Saturday, November 22, 2008

Quote Reflection

“A book should be like an ice-axe breaking the frozen sea within us”-Franz Kafka 

    When I first read Kafka’s statement I could not understand his message. However, when I thought back to my favorite book series-Twilight written by Stephenie Meyer, and how it could be an ice axe- I understood exactly what he meant. Kafka explains our life as a prison, which is why he uses the term ‘frozen sea’. For when something is frozen there is no life, it is motionless- like reality. In reality there is no such thing as talking animals, flying, hidden treasures. Reality can freeze our imagination; block our big ideas, paralyzing us from moving forward- leaving our mind, our life immobile, cold and lifeless.
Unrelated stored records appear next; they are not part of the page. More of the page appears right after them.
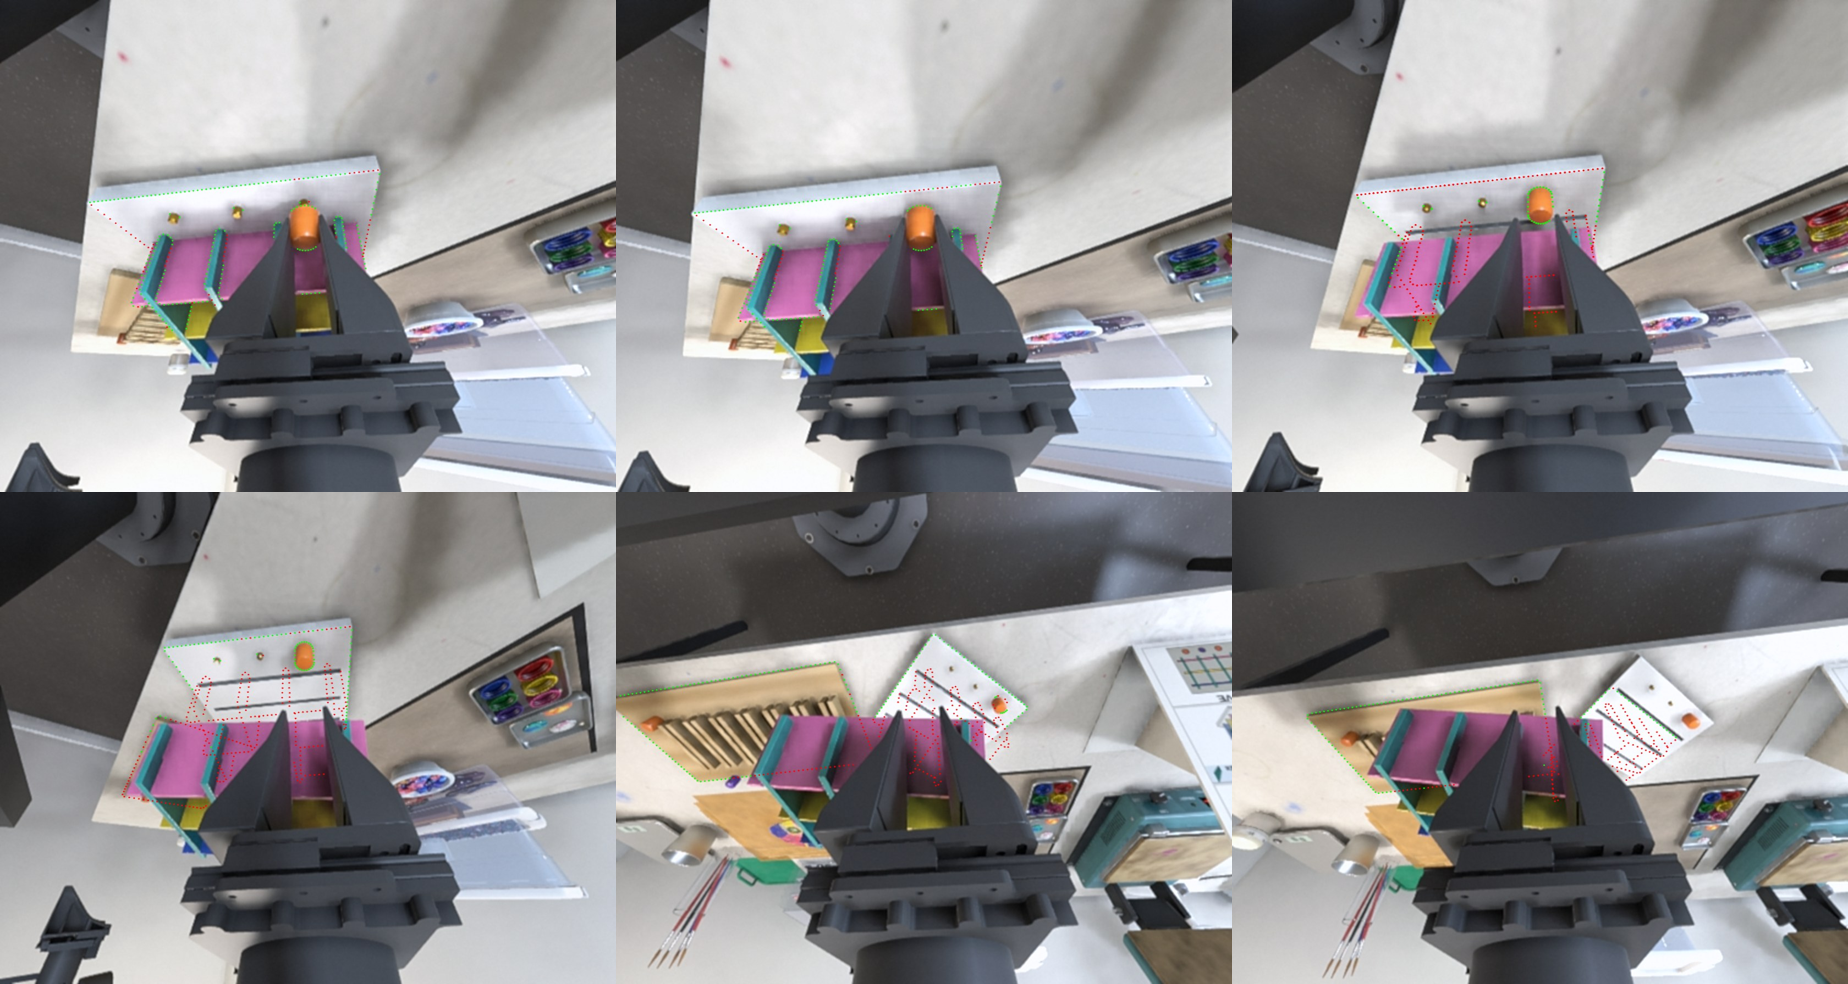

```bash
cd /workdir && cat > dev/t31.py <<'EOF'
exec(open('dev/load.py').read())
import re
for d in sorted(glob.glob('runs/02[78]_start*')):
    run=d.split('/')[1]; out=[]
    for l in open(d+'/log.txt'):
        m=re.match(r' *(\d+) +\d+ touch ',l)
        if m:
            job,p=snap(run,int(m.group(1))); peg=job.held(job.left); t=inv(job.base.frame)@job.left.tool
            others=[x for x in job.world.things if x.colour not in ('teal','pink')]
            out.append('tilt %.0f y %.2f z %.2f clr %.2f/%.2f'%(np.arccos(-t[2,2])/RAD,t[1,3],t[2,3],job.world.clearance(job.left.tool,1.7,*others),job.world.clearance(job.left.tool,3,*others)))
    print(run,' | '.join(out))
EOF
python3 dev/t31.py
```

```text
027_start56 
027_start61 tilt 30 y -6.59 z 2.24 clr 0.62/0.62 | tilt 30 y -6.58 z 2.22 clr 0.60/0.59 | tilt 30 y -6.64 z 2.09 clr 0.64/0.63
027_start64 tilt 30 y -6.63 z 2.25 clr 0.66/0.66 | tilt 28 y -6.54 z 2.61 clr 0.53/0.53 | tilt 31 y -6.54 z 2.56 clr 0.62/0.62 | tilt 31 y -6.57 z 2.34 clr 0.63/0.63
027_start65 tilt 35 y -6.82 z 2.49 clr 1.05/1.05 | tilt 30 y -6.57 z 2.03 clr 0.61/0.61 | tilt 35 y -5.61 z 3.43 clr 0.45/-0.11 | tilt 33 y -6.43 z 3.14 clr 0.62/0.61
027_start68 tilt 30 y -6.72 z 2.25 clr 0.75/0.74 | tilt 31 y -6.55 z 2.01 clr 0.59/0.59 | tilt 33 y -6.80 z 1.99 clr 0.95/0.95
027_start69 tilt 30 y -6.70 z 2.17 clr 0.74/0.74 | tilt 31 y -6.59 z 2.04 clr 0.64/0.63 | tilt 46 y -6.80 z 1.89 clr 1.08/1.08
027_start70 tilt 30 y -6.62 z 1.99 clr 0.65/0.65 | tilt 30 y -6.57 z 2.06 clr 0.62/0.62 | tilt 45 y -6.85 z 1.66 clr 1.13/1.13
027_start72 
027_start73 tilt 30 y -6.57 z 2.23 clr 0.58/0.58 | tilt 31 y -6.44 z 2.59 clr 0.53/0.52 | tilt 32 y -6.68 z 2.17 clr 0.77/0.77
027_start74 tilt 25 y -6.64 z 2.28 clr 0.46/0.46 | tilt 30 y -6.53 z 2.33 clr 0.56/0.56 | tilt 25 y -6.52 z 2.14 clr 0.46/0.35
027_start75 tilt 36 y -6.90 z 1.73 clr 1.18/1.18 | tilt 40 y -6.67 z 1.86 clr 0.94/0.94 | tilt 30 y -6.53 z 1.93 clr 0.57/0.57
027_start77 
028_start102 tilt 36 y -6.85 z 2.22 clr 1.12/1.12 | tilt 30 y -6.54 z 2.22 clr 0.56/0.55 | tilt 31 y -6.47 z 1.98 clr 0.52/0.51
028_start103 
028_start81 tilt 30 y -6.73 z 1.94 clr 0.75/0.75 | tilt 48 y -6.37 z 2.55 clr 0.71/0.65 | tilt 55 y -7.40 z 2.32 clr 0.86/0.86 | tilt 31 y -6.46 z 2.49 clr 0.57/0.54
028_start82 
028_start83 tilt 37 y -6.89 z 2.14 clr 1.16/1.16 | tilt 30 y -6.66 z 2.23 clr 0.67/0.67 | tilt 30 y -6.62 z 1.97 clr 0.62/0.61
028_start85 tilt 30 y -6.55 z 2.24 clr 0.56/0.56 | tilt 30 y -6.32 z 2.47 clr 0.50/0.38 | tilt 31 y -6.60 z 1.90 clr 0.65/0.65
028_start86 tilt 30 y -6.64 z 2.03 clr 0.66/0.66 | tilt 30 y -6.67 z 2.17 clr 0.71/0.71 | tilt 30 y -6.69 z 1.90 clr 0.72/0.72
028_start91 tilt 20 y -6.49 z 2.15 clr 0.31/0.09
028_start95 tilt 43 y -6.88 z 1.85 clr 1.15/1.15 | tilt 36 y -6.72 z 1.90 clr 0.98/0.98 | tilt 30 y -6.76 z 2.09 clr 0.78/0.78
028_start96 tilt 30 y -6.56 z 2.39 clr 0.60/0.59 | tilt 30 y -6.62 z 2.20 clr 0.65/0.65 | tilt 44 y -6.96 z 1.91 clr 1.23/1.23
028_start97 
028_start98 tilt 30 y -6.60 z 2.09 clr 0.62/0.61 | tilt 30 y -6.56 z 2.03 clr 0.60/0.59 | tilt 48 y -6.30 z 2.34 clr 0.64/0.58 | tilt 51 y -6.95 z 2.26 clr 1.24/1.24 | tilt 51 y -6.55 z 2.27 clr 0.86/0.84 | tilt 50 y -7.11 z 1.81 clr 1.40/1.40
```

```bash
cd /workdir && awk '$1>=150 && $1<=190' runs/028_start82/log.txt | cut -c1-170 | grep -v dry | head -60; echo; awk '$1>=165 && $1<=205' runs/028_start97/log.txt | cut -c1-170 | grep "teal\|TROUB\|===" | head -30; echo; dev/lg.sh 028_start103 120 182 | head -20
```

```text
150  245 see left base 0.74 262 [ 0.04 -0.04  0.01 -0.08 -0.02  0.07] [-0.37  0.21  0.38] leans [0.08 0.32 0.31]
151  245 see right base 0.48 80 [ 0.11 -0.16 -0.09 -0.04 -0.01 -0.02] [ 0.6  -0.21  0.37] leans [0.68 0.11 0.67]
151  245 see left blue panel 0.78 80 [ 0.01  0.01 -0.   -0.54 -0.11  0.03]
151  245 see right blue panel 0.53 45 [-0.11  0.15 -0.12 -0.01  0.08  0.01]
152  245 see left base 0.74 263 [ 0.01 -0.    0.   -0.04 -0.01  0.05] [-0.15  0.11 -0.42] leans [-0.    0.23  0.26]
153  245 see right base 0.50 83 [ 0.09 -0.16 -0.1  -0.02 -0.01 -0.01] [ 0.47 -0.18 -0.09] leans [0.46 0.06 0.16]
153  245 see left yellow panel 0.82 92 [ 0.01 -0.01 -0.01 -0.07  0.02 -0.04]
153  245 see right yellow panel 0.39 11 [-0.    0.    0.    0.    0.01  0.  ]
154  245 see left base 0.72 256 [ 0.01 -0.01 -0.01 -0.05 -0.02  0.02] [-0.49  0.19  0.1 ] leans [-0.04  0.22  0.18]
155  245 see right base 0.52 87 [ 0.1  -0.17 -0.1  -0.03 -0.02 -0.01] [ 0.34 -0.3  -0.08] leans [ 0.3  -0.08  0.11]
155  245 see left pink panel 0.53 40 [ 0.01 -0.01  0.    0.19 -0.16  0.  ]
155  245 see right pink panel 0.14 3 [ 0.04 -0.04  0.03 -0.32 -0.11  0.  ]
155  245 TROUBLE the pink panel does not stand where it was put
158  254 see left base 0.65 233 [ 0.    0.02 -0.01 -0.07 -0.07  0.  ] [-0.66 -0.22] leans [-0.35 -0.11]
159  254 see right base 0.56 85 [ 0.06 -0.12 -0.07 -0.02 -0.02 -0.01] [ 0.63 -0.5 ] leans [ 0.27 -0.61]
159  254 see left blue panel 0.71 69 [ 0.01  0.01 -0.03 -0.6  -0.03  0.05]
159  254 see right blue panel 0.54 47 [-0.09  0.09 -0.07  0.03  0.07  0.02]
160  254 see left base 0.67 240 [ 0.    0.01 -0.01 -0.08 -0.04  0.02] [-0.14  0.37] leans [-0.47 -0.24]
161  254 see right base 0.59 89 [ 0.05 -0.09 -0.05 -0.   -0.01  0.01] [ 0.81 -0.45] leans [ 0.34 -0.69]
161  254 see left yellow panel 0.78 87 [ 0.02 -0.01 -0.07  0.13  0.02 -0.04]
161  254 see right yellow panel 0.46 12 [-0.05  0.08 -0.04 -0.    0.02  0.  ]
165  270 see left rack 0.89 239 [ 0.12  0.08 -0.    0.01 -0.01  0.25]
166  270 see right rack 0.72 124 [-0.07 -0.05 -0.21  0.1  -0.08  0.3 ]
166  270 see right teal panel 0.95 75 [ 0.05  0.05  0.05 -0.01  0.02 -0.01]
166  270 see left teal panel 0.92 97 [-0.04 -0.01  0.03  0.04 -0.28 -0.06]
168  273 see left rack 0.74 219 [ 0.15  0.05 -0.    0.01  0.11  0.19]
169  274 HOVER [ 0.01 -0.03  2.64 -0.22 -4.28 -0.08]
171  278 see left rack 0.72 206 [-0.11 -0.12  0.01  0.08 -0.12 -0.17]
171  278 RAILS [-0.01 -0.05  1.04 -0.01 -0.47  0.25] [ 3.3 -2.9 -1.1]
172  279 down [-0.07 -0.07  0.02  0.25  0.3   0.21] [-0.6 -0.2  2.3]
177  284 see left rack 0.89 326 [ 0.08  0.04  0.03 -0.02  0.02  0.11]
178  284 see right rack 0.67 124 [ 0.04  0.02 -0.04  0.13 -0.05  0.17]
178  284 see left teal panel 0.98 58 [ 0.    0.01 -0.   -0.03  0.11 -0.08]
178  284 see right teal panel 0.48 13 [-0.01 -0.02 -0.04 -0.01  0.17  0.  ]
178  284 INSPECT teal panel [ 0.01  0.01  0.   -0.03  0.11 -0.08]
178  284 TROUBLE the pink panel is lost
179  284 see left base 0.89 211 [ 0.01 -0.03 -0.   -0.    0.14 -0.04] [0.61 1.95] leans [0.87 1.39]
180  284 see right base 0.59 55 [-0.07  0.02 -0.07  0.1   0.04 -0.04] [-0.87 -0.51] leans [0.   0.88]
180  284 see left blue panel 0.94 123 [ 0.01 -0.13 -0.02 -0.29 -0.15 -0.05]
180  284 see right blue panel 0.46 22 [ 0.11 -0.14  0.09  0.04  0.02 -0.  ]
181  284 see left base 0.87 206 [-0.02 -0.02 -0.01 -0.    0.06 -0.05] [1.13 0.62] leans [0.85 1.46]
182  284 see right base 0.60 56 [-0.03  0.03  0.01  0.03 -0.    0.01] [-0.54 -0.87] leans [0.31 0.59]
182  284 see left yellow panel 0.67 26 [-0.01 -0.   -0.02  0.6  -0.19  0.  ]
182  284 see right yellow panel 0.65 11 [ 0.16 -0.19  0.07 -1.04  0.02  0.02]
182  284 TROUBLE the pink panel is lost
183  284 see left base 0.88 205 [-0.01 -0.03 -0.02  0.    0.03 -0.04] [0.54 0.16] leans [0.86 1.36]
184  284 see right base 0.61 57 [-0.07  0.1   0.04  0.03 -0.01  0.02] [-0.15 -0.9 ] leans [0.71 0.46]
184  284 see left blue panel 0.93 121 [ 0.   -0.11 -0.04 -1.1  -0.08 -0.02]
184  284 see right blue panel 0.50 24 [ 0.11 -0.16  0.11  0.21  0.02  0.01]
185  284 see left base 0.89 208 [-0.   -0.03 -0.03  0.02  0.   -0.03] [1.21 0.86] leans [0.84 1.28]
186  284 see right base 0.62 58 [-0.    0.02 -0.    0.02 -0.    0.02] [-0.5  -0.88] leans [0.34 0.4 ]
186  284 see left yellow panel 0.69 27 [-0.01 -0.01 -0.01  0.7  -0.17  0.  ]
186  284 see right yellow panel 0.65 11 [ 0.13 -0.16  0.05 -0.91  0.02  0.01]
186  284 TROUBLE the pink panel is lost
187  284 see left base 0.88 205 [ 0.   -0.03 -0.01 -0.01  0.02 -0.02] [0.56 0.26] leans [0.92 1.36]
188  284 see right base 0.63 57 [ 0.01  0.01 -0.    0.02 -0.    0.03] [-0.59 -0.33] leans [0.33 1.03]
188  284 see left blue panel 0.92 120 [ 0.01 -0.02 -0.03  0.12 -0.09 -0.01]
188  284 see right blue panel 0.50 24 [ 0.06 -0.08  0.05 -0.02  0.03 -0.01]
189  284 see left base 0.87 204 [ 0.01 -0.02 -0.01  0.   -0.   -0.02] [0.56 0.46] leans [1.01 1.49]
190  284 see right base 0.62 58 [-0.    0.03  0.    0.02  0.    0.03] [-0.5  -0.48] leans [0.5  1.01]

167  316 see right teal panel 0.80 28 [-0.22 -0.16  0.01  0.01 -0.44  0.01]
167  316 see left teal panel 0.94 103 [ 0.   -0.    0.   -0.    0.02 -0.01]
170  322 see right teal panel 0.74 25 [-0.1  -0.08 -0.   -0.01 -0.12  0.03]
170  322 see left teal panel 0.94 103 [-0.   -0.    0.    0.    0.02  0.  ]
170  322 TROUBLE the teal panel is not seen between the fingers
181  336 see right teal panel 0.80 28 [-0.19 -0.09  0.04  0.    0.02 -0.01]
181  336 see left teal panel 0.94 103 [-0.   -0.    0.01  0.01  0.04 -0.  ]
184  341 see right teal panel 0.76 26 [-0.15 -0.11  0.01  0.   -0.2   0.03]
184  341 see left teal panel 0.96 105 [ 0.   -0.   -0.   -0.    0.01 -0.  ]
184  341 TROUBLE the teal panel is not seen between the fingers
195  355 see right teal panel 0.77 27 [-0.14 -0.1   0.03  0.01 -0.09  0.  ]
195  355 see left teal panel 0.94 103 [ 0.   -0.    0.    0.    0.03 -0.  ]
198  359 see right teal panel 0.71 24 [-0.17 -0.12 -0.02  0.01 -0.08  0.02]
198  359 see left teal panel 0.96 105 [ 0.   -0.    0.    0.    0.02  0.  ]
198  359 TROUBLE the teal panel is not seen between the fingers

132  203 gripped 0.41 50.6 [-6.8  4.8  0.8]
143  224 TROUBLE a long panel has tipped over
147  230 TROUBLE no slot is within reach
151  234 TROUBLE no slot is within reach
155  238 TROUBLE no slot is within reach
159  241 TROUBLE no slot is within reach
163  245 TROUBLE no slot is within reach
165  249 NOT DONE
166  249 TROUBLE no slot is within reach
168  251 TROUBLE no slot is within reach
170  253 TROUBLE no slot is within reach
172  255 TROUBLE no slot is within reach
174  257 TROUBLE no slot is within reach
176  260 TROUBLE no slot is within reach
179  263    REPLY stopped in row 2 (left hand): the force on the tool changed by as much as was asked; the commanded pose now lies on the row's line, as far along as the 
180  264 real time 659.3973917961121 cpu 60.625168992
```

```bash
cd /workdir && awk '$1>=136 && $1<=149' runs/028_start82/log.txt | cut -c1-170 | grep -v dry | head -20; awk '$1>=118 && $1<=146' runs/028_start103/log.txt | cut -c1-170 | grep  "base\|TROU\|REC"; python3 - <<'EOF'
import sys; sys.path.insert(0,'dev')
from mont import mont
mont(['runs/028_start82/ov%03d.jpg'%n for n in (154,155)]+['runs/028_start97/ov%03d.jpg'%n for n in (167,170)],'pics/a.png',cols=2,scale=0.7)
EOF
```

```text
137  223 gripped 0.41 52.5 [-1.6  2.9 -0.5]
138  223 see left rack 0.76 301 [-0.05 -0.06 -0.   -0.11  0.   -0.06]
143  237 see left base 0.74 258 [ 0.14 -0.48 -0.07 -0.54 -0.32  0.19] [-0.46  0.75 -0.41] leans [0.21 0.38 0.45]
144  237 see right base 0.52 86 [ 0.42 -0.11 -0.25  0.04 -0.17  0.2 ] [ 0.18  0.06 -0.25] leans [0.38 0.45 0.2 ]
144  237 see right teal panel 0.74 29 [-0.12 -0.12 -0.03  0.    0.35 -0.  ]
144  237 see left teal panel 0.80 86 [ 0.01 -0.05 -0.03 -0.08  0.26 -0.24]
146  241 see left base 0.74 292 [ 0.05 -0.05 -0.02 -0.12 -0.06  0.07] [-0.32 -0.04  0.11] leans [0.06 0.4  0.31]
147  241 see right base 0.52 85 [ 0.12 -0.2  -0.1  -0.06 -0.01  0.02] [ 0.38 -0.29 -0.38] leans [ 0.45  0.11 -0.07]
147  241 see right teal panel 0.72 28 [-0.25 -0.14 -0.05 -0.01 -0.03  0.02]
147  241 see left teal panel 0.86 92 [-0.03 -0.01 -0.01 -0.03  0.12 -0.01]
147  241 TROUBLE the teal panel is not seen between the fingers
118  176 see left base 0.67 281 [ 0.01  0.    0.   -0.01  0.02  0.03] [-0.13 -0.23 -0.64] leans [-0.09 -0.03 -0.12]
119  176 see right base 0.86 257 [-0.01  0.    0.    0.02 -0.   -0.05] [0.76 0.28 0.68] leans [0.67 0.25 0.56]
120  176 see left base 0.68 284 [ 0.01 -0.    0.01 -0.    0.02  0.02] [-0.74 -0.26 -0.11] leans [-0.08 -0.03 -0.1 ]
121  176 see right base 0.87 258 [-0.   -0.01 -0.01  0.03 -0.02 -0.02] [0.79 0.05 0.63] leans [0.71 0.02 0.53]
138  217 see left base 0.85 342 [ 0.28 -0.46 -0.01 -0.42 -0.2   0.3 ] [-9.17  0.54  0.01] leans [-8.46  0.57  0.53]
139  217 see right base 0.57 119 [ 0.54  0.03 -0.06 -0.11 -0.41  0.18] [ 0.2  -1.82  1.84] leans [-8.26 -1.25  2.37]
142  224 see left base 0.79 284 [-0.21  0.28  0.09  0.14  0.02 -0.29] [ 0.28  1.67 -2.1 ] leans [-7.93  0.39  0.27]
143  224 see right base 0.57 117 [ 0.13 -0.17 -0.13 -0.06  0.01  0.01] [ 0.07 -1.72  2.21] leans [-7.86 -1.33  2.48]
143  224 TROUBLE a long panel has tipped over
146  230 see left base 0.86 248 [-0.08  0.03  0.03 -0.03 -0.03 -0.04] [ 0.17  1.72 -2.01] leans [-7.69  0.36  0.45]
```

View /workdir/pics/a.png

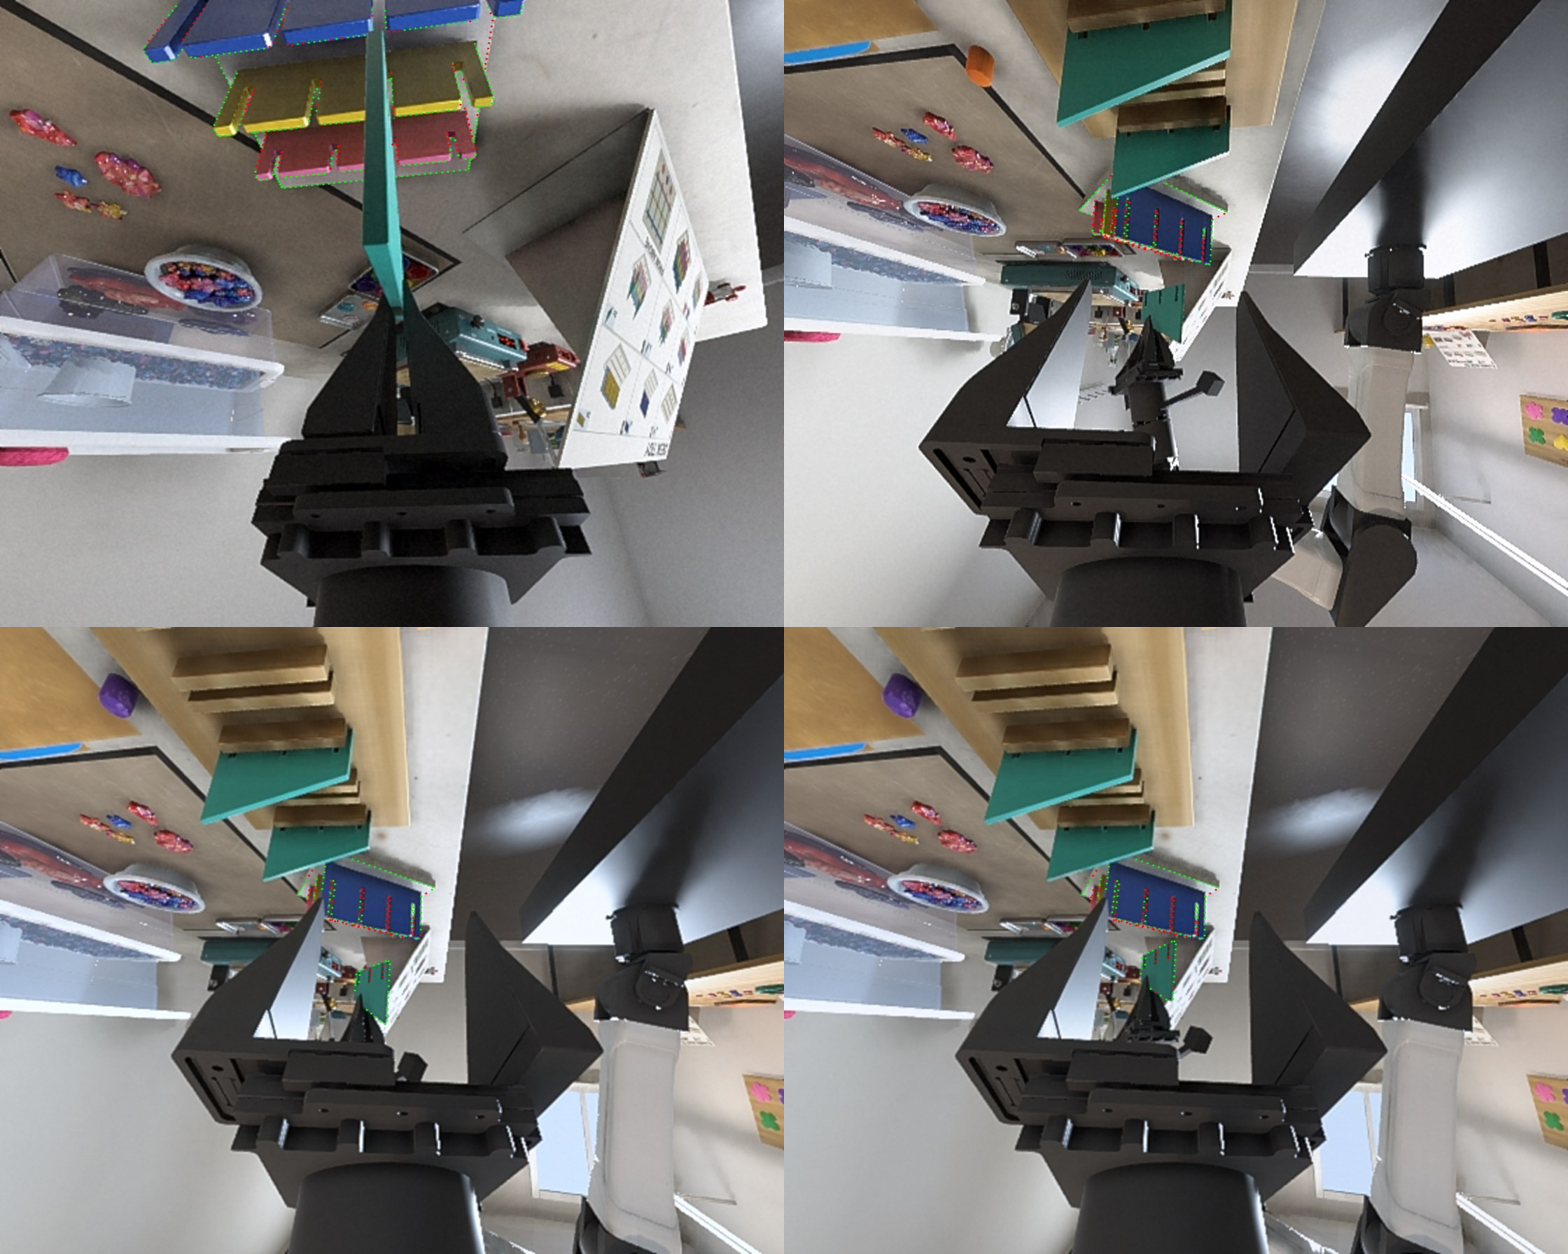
Our weapons, our ‘ice-axes’, that can free us from our shackles and spark our imagination, are the books we read. However these weapons, these books, must be sharp, captivating, hooking the reader to every word. These books must be able to bring us to places we have never dreamed of- light up ideas we could never think of alone. Amazing books should bring us comfort in our saddest of days or give us a companion in our loneliest of times. Books should release us from our prison, and give us knowledge of what is beyond our iron bars, our frozen sea. Books can provide us with knowledge of what has been, what is happening, and what is to come. Knowledge that can give us power leading to a successful life. “A book should be like an ice-axe”, a powerful weapon which is able to break the hardest of ice, releasing our ideas and imagination. Kafka emphasizes this message by using a simile, ‘A book should be like an ice-axe’, and using the oxymoron, ‘frozen sea’. A frozen sea is an oxymoron because seas are constantly moving. Constantly creating waves, the way books can constantly unlock the prisons of our imagination, creating new thoughts and ideas.   

However, many that are unprivileged are unable to read books because they cannot read and they cannot afford books. That is why many of the unprivileged are frozen in their knowledge less lives, forcing them to find shelter in the cruel streets. Others have the privilege of reading some books taken away from them. Leaders- for example the Nazis found Jewish books dangerous, so they burned Jewish books to block ‘dangerous’ ideas and information from leaking out. Some deny the opportunity to read, leaving themselves frozen in reality, with different and limited knowledge and imagination. I used to be one of these people, only reading books when it was forced upon me. That was until this summer, where my brother introduced me to the Twilight series. From the very beginning to the very end Stephenie Meyer hooked me into her saga and broke the frozen sea within me. Before reading the Twilight saga I was not the superstitious type. After reading about a vampire falling in love with a mortal, it sparked up my imagination.  It made me believe the impossible. Its characters kept me company in my lonely grandmother’s house I stayed in during the summer. The series opened a drawer full of ideas inside me that was waiting to be unlocked- it melted the “frozen sea within me.” I now keep asking myself, “Can someone walking around me possibly be a vampire? Witch? Fairy? Werewolf?” Reading the Twilight saga has liberated my imagination, opening my mind to the unlimited boundaries of imagination. The Twilight saga has been the ice axe that has broken ‘the frozen sea within me.’

1 comment:

woodward said...

How great to hear see how literature can "[open] my mind to the unlimited boundaries of imagination."

I love your connection between Twilight and Kafka.